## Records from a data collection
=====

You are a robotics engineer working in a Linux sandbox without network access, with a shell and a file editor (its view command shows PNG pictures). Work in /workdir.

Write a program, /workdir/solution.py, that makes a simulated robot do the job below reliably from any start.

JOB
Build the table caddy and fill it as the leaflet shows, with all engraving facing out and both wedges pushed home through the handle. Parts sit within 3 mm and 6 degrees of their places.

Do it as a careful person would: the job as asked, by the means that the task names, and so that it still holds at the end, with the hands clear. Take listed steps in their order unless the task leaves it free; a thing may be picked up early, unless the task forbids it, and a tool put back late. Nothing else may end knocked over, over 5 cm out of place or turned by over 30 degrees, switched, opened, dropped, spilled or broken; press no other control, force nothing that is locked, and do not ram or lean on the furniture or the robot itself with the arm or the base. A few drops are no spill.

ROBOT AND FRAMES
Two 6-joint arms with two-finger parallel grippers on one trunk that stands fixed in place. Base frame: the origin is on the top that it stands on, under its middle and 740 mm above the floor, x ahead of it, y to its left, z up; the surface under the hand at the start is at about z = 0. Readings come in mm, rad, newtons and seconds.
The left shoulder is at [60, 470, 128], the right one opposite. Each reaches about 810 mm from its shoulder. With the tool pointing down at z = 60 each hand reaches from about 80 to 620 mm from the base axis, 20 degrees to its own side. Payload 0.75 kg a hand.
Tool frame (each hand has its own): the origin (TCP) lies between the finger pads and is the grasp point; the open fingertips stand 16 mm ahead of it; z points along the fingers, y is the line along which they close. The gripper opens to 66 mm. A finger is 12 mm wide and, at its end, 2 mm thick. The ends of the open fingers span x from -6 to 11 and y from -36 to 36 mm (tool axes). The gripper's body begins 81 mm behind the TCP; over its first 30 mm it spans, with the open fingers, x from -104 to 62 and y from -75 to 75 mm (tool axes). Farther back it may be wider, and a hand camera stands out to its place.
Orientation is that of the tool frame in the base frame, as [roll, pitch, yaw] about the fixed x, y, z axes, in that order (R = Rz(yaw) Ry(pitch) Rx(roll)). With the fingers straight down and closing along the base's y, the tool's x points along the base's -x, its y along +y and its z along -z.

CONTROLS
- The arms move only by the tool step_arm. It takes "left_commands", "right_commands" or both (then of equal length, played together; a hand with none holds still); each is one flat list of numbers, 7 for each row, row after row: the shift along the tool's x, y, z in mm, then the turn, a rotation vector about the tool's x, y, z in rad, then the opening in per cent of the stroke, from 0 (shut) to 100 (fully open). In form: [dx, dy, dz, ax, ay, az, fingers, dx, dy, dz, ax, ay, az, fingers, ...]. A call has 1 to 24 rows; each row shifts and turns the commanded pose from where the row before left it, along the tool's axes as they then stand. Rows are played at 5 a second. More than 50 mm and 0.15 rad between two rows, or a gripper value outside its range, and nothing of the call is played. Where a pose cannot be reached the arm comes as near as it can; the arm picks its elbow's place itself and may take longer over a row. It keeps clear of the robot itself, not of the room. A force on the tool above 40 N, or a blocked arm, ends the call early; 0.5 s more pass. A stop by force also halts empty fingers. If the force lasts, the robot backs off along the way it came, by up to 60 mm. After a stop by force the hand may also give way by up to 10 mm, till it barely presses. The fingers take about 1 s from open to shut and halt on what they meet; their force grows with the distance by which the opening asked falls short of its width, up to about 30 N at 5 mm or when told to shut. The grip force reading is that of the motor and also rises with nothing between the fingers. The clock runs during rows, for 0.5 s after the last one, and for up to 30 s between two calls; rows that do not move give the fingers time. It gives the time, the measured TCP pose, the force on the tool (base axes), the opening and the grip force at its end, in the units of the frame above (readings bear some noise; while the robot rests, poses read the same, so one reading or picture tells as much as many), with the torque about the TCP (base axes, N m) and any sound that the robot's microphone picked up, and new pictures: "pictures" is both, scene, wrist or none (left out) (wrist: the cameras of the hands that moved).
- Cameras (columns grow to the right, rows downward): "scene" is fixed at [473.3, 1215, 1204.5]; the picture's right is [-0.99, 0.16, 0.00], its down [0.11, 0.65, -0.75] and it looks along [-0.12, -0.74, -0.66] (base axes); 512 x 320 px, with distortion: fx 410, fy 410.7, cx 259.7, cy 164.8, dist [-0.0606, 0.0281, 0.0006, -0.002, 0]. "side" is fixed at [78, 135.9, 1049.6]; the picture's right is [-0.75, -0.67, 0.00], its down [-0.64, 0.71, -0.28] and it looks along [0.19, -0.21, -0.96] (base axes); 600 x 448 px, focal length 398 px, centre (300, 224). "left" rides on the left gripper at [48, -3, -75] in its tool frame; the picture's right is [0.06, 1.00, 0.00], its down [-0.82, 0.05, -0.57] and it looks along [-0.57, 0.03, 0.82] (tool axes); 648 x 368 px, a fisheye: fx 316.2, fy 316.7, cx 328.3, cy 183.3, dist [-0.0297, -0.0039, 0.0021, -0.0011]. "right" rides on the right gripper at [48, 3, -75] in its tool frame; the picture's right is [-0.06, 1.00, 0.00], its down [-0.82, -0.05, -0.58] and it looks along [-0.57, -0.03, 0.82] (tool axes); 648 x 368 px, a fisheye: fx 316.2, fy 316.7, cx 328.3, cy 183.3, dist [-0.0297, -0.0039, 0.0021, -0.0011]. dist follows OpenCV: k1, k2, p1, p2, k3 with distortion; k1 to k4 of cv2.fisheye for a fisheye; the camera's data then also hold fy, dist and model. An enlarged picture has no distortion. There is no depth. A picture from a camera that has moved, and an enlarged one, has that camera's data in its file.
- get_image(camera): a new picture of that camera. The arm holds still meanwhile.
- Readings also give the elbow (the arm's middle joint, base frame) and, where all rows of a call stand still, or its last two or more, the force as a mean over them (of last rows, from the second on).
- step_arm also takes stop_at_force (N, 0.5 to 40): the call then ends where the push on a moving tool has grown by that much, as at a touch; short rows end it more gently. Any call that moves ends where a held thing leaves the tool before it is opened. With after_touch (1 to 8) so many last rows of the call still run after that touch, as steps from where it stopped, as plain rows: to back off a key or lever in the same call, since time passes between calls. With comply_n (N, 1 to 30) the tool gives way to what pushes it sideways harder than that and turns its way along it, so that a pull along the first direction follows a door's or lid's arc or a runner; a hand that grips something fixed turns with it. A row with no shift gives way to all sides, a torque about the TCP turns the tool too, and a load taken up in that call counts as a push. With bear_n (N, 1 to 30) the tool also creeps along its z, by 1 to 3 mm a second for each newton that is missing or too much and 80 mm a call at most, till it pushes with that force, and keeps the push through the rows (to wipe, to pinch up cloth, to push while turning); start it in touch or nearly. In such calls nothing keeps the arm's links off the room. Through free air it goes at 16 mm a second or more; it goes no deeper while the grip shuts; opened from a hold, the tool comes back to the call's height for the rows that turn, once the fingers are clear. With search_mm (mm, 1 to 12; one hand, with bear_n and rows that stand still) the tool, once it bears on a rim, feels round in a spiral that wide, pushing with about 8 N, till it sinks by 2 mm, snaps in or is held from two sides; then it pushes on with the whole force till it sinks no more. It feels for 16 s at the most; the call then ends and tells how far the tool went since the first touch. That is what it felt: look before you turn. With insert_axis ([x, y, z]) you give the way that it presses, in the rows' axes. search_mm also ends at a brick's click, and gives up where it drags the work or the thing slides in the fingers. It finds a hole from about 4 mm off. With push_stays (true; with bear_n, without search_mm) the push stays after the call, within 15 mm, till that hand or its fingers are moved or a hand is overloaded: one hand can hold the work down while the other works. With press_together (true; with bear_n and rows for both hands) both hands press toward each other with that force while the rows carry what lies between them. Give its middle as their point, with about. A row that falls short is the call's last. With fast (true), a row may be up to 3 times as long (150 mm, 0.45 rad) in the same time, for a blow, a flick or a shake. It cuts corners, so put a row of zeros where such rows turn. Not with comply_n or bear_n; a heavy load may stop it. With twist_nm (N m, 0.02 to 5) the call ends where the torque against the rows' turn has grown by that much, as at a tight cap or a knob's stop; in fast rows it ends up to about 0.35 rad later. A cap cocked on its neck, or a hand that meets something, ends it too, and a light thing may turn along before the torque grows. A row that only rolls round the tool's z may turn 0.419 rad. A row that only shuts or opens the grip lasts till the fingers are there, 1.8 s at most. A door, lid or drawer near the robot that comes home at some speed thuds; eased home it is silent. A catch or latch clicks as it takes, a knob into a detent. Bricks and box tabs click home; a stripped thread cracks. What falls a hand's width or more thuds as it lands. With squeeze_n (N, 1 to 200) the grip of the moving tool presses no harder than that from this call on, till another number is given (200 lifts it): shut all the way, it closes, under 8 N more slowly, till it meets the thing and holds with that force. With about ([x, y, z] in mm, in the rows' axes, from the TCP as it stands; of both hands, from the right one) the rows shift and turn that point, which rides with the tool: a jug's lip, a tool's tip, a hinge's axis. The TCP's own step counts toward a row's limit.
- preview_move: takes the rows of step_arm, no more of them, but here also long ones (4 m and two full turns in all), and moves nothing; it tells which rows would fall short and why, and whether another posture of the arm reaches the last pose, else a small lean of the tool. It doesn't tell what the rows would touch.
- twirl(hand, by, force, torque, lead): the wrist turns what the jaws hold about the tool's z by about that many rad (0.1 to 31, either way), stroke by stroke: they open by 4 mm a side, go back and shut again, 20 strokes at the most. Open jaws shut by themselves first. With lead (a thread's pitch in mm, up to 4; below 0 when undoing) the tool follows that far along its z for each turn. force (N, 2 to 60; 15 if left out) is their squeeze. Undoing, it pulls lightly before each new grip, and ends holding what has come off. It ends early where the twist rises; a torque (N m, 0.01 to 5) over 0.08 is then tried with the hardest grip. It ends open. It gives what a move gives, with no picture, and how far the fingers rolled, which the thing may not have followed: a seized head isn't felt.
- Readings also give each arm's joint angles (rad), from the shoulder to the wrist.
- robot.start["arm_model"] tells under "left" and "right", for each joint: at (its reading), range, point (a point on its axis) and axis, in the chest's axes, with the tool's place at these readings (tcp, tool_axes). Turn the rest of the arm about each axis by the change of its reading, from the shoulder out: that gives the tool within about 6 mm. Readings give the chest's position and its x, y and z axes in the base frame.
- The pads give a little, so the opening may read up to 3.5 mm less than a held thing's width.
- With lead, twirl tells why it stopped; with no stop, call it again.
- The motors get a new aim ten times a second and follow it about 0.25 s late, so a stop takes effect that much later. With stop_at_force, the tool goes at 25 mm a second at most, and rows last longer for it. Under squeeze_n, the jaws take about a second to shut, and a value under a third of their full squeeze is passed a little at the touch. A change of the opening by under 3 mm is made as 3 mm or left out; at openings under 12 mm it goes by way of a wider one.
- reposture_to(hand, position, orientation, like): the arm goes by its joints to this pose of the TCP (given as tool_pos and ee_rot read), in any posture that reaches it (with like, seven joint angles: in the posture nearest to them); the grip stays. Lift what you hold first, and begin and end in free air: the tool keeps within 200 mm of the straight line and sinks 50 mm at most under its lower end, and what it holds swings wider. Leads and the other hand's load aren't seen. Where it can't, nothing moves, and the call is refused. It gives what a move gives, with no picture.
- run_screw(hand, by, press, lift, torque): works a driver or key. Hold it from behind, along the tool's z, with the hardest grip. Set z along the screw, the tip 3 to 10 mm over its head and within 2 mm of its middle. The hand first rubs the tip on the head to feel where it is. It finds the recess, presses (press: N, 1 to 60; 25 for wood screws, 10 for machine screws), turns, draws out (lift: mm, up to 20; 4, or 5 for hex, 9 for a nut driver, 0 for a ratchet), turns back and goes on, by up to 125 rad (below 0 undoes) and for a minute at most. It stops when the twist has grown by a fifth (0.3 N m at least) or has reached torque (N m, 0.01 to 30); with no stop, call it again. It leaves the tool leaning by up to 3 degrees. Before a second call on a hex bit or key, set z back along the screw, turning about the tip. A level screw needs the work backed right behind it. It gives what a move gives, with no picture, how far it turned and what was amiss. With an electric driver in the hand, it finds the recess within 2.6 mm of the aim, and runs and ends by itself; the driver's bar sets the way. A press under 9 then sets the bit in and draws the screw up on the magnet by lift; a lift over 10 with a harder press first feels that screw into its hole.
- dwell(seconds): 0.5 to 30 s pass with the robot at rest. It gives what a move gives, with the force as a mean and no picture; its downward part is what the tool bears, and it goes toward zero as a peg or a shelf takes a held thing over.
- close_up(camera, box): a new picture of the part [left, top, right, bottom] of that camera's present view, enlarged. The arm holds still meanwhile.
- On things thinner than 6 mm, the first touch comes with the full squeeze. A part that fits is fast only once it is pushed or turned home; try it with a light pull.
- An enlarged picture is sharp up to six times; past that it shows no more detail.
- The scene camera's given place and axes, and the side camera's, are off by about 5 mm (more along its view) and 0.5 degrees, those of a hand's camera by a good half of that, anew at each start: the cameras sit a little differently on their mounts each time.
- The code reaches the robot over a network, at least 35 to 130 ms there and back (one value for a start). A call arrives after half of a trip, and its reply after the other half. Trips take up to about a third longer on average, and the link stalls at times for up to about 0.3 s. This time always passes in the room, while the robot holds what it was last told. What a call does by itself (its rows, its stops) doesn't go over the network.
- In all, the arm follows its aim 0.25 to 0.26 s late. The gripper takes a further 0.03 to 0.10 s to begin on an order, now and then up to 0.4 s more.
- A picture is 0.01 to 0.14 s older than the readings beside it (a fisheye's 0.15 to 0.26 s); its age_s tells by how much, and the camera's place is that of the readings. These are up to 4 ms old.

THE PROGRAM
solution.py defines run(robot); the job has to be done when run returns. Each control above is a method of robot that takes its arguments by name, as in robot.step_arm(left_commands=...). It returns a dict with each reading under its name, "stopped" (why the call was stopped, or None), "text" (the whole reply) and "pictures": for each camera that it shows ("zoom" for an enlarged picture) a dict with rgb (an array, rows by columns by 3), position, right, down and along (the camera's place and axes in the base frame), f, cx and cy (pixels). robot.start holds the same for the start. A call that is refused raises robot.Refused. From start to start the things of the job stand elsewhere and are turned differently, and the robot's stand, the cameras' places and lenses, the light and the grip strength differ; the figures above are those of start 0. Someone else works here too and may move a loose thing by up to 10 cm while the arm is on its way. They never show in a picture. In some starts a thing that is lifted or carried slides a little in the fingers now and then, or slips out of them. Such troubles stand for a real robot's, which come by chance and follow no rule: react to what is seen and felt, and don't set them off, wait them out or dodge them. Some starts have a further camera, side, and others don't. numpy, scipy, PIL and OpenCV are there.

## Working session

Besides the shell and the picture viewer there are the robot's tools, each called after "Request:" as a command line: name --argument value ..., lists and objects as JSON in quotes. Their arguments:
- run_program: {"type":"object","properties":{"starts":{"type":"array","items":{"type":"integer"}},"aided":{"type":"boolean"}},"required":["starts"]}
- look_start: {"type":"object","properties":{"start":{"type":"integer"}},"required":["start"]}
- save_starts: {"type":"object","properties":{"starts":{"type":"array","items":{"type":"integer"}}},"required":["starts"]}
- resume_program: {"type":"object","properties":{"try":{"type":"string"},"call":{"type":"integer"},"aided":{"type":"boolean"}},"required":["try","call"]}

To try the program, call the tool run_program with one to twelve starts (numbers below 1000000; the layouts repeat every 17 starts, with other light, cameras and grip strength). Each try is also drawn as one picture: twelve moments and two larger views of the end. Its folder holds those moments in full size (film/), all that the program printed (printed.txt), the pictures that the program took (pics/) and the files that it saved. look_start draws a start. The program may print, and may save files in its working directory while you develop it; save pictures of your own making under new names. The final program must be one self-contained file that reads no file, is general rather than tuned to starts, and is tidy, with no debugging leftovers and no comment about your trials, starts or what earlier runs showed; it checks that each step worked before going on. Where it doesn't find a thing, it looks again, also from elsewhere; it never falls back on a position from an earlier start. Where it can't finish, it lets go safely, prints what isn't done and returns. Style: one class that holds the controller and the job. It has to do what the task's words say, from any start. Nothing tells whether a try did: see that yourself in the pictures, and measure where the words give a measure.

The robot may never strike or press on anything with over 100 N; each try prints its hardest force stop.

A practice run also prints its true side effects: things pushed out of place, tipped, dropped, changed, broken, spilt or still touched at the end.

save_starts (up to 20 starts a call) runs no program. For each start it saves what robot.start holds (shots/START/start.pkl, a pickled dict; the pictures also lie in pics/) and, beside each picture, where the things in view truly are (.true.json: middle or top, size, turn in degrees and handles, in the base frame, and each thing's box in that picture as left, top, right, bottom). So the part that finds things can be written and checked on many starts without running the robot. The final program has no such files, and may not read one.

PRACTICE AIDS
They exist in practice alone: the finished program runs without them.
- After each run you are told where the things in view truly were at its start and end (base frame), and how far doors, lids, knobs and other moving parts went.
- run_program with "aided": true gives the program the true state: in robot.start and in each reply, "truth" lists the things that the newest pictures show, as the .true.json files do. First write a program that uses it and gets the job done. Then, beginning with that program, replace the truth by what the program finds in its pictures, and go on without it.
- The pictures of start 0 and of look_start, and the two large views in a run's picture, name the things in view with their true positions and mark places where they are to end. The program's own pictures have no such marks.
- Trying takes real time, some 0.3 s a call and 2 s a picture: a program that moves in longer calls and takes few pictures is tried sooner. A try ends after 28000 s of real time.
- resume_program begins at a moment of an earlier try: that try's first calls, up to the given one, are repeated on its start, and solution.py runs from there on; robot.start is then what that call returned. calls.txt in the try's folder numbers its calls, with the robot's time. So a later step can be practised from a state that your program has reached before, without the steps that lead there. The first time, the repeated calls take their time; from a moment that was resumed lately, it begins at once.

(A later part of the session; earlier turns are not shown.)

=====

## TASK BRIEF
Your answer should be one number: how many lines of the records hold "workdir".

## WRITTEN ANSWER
2